DESCRIPTION (provided by applicant): Kinetics of Drug Penetration across the Cornea at a Microscopic Level Drugs applied topically to the eye access the intraocular tissues predominantly by penetration across the multi-layered cornea, consisting of a stratified epithelial layer, a thick collagenous stroma and a leaky monolayer of endothelium. Previous studies on topical drug kinetics to the eye have focused mainly on compartmental modeling of transport across the cornea. Such models have disregarded the inherent heterogeneity in the cornea, rendering them incapable of making sufficiently accurate predictions. The disregard for the heterogeneity in the cornea stems from the fact that experimental transcorneal concentration profiles of drugs are unavailable and difficult to obtain. Accordingly, only the average values of the drugs in the cornea, which are usually measured, have been employed in the development of pharmacokinetic modeling of topical drugs to the eye. This project will employ a novel custom-built confocal scanning microfluorometer to measure transcorneal profiles of a series of fluorescent compounds employed as drug analogs across rabbit cornea mounted in vitro. The resulting transcorneal concentration profiles will be employed to develop a phenomenologically-based non-compartmental pharmacokinetic model. The resulting model will then be employed to predict pharmacokinetics for topical administration of the fluorescent drug analogs. These predictions will be compared with in vivo data, which will be obtained for the same fluorescent compounds using another custom-built ocular spot-fluorometer. The latter instrument can measure average fluorescence from the cornea and anterior chamber. Overall, the results from this project involving in vivo and in vitro experiments is expected to yield detailed mechanistic understanding of topical drug kinetics and eventually enable rational drug design as well as the development of optimal drug dosage regimen. PUBLIC HEALTH RELEVANCE: More than 90% of the drugs to the eye are administered by topical administration. In this project, we propose to investigate how the topically administered drugs penetrate across the cornea into the eye. We expect to obtain a mechanistic understanding of the penetration, which is needed for rational drug design and optimal design of dosage regimen.

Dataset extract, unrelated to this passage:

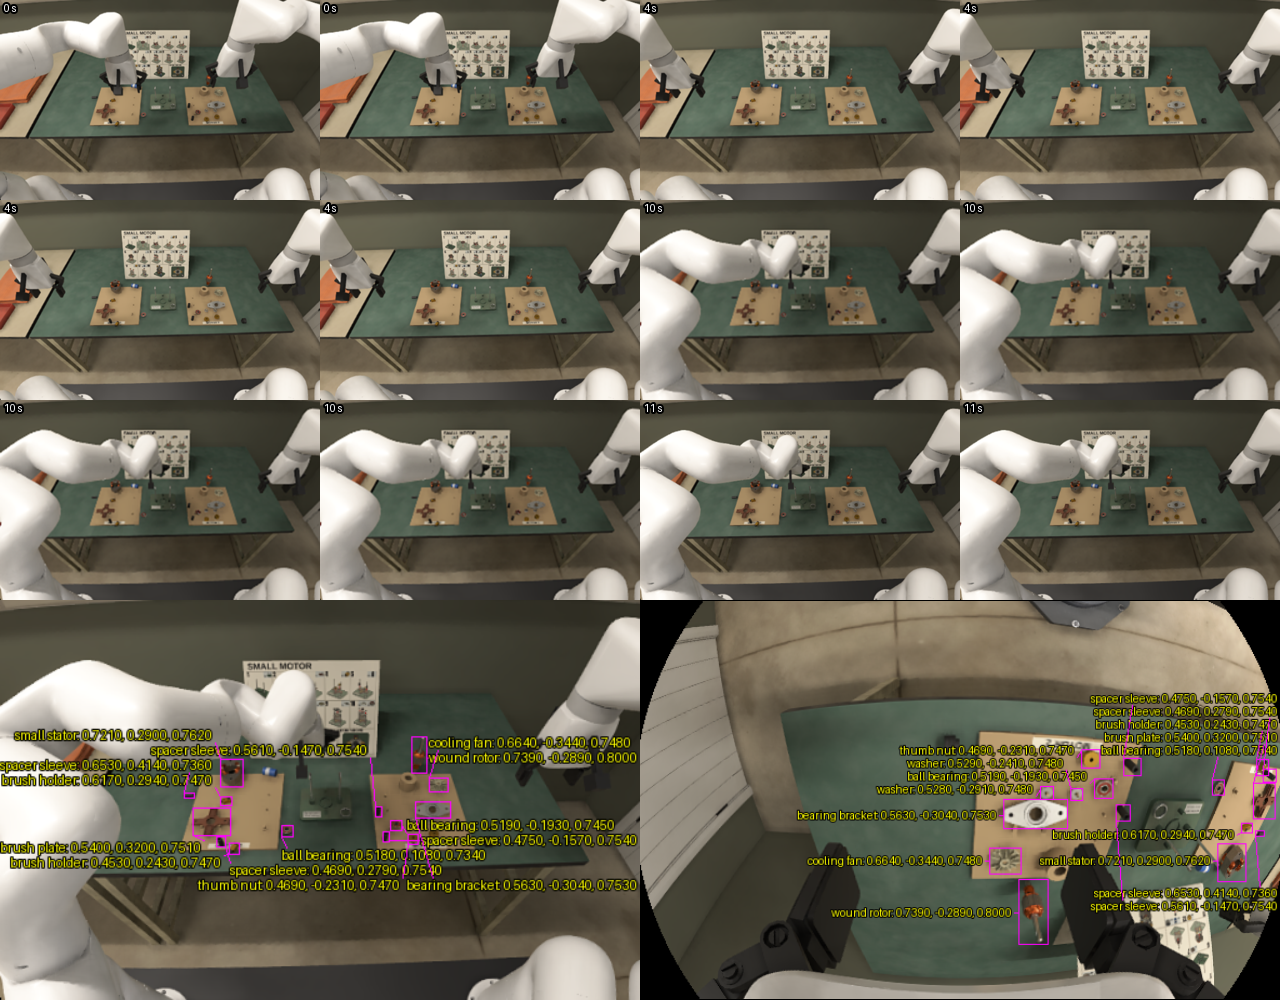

描述（由申请人提供）：在微观水平的药物下，药物渗透的动力学局部用于眼睛，该药物局部应用于眼内组织，主要是通过跨越多层角膜的渗透，由分层的上皮层，由厚胶原瘤和内皮层的漏水单层组成。先前关于局部药物动力学的研究主要集中在跨角膜的转运室建模上。这样的模型无视角膜中固有的异质性，使它们无法进行足够准确的预测。无视角膜中异质性的原因是，药物的实验性跨侧浓度剖面是不可用的，难以获得。因此，通常测量角膜中药物的平均值已用于开发局部药物的药代动力学建模。该项目将采用一种新型的定制共聚焦扫描微荧光仪，以测量一系列在体外安装的兔角膜上用作型药物类似物的荧光化合物的跨侧剖面。最终的跨侧浓度谱将用于开发基于现象学的非室内药代动力学模型。然后，将采用所得模型来预测荧光药物类似物局部给药的药代动力学。这些预测将与体内数据进行比较，该数据将使用另一种定制的眼点荧光仪对相同的荧光化合物获得。后一种仪器可以测量角膜和前腔的平均荧光。总体而言，该项目涉及体内和体外实验的结果有望对局部药物动力学产生详细的机械理解，并最终使理性药物设计以及最佳药物剂量方案的开发。公共卫生相关性：局部管理部门管理超过90％的药物。在这个项目中，我们建议研究局部施用的药物如何穿透角膜进入眼睛。我们希望获得对渗透率的机械理解，这是理性药物设计和剂量方案最佳设计所需的。